Updated: March 18, 2024
Name: Puyda Ivan Grigoryevich
Date of Birth: November 5, 1978
Current status: convicted person
Articles of Criminal Code of Russian Federation: 282.2 (1), 282.3 (1)
Time spent in prison: 2 day in a temporary detention facility, 126 day in a pre-trial detention, 173 day Under house arrest
Current restrictions: Recognizance agreement
Sentence: punishment in the form of 7 years of imprisonment, with deprivation of the right to engage in activities related to the organization, management and participation in the work of public religious organizations and associations for a term of 7 years, with restriction of liberty for a term of 1 year, a sentence of imprisonment shall be considered suspended with a probationary period of 5 years

Biography

Ivan Grigorievich Puida was born in 1978 in the village of Kvitok (Irkutsk region) in a large believing family. Ivan has six younger brothers and a sister.

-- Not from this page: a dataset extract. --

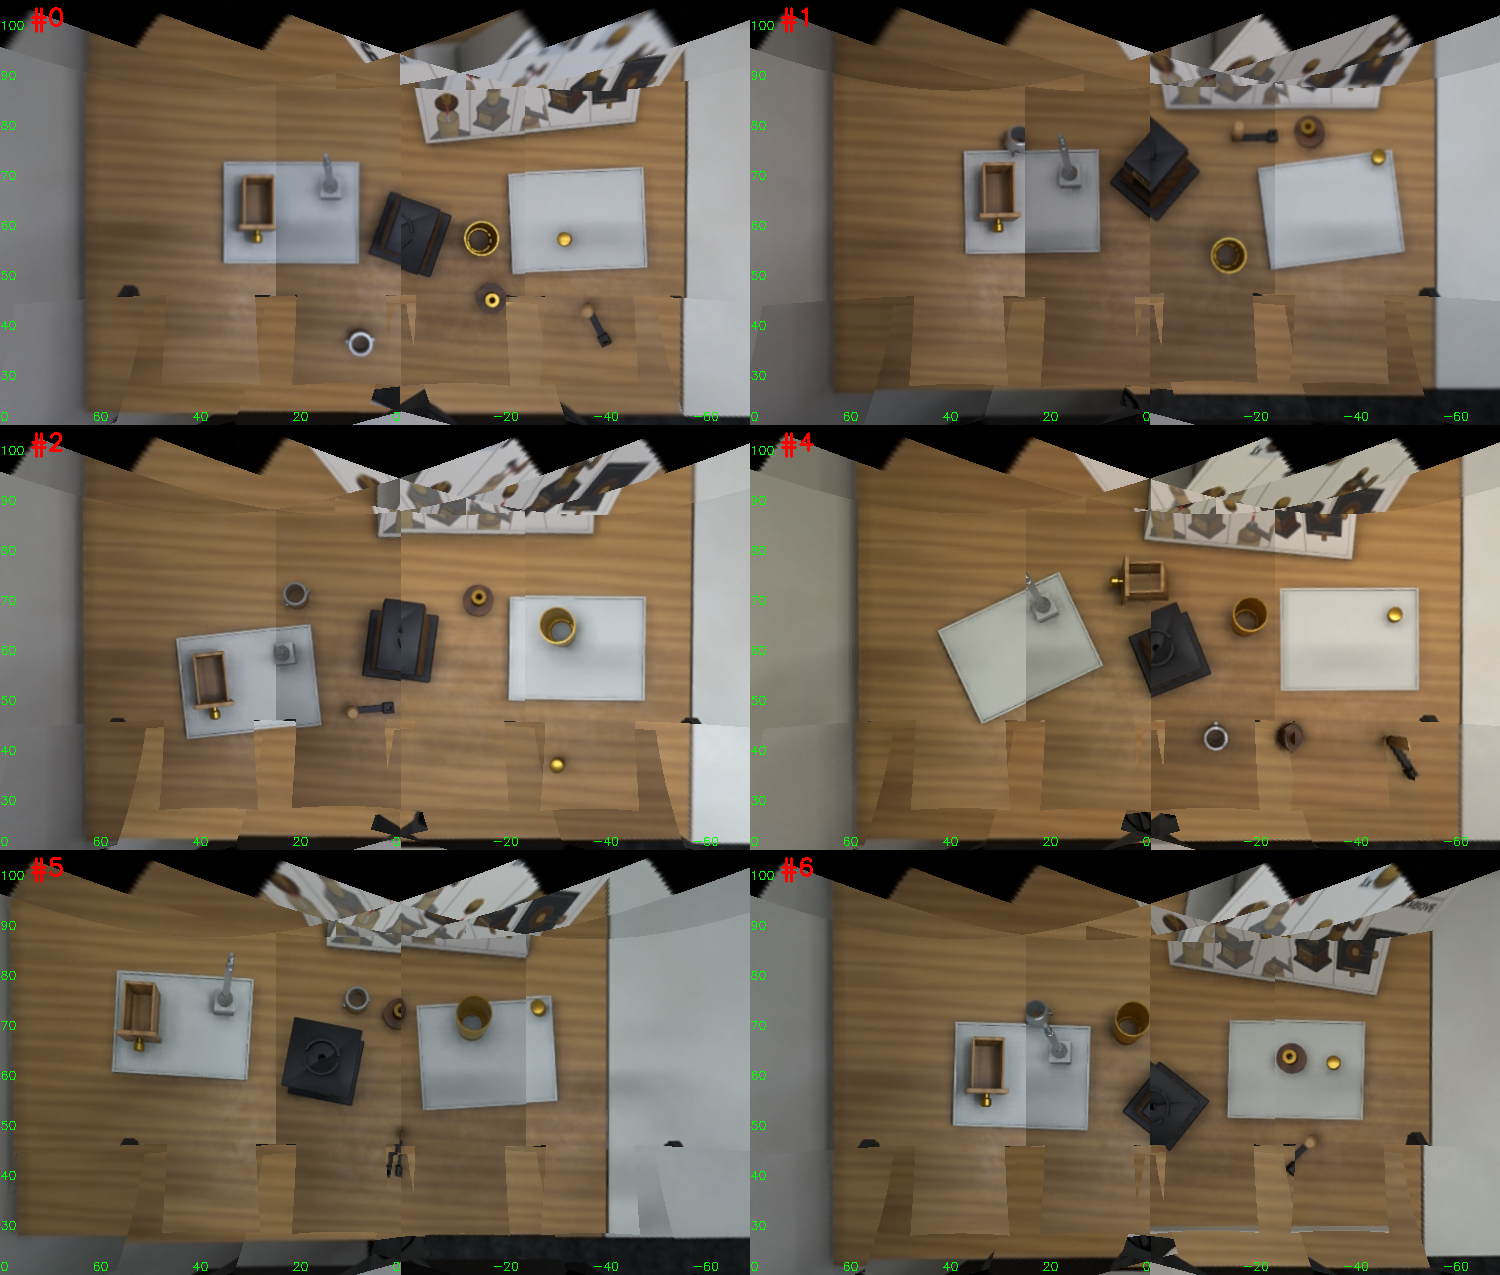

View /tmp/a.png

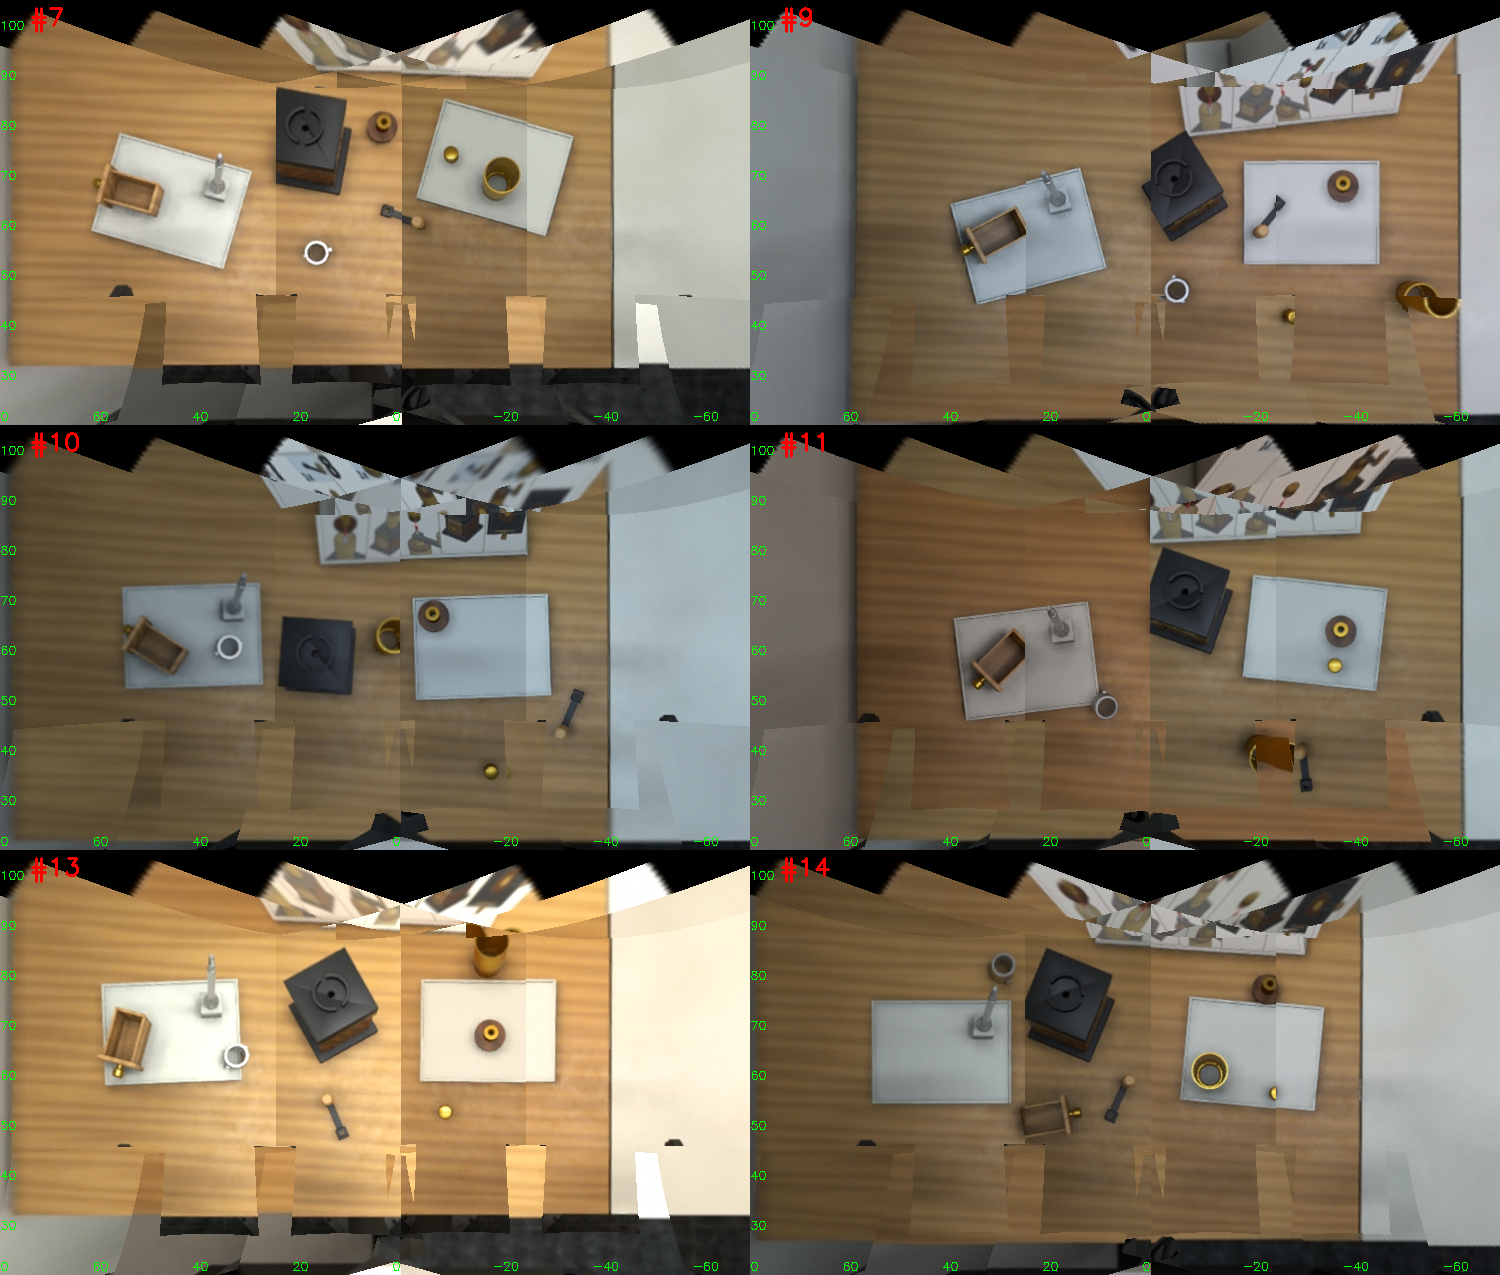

As a child, Ivan loved to read, played the accordion, dreamed of traveling. After graduating from school, he began working as a driver, lived and worked in different places: in Nizhneudinsk (Irkutsk region), Krasnoyarsk, Ulan-Ude, Khabarovsk.

In Krasnoyarsk, Ivan met a girl named Anastasia, a dentist by education. They got married in 2005. Ivan and Anastasia love to travel, play board games, spend time together. Ivan's wife and other relatives are shocked that in a civilized country, peace-loving citizens are thrown behind bars as "extremists".

Case History

After a series of searches in Magadan in May 2018, Konstantin Petrov, Yevgeny Zyablov and Sergey Yerkin were placed in a pre-trial detention center. On the same day in Khabarovsk, Ivan Puyda was searched. He was arrested and then taken 1600 km away to the Magadan pre-trial detention center. The believers spent two to four months behind bars, and then were placed under house arrest. In March 2019, the FSB conducted another series of searches. The number of defendants in the case later reached 13, including six women, including the elderly. The investigator regarded the holding of peaceful worship services as organizing the activities of an extremist organization, participating in it and financing it. In almost four years of investigation, the case against 13 believers grew to 66 volumes. It went to court in March 2022. At the hearings, it became clear that the case was based on the testimony of a secret witness - an FSB informant who kept secret records of peaceful worship. In March 2024, the believers were given suspended sentences from 3 to 7 years.